I am working on the following problem.
Let $X_{n}, n=1,2, \ldots,$ be independent random variables with identical distribution. Show that $X_{n} / n^{p} \rightarrow 0$ a.s. if and only if $E\left(\left|X_{n}\right|^{1 / p}\right)<\infty$ for $p>0$.

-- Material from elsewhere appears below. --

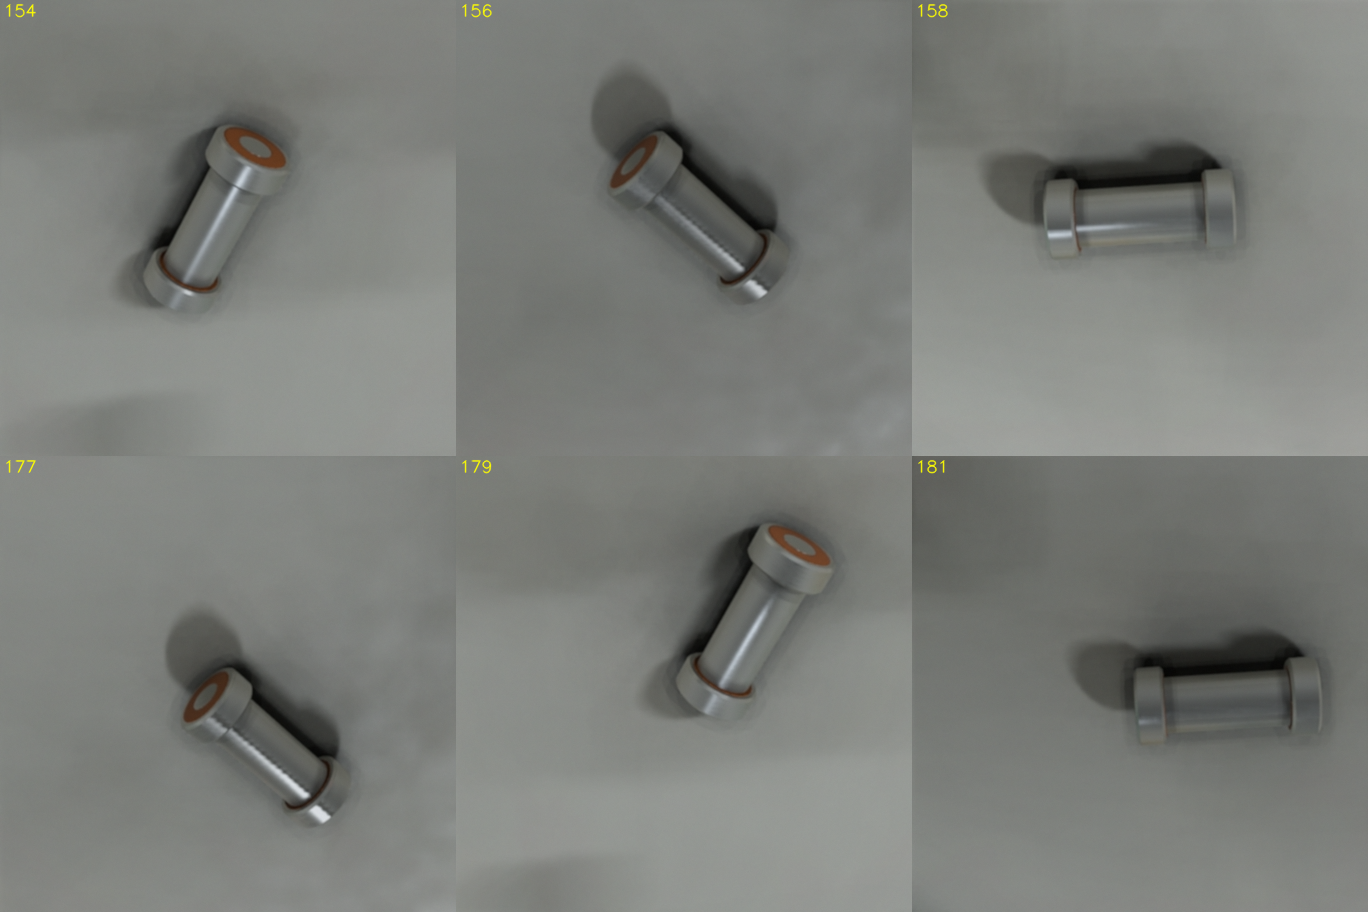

The hint suggests that using Borel-Cantelli lemma, but I don't have any idea how to apply it. Any more hint is appreciated.
- Edit.
One suggested the counterexample. How about the case if the random variables are identically distributed?
Best Answer
First, it suffices to solve the case $p=1$. Indeed, assume that we showed that $X_{n} / n \rightarrow 0$ a.s. is equivalent to $E\left(\left|X_{1}\right| \right)<\infty$ for each i.i.d. sequence $(X_n)_n$. Then for a general $p$, apply this to $X'_n=\lvert X_n\rvert^{1/p}$ instead of $X_n$ and conclude with the equivalences $$ X_n/n^p\to 0a.s.\Leftrightarrow {X'_n}^p/n^p\to 0 a.s.\Leftrightarrow {X'_n} /n\to 0 a.s.\Leftrightarrow E\left(\left|X'_{1}\right| \right)<\infty\Leftrightarrow E\left(\lvert X_1\rvert^{1/p} \right)<\infty. $$
As a second step, note that $X_{n} / n \rightarrow 0$ a.s. if and only if for each positive $\varepsilon$, $\sum_{n\geqslant 1}\mathbb P\left(\lvert X_n\rvert/n\gt \varepsilon\right)$ converges. This is a consequence of the Borel-Cantelli lemma.
To conclude, notice that since the random variable $X_n$ has the same law as $X_1$, $\mathbb P\left(\lvert X_n\rvert/n\gt \varepsilon\right)=\mathbb P\left(\lvert X_1\rvert/n\gt \varepsilon\right)$ and a random variable $X$ is integrable if and only if $\sum_{n\geqslant 1}\mathbb P\left(\lvert X\rvert \gt n\right)$ converges.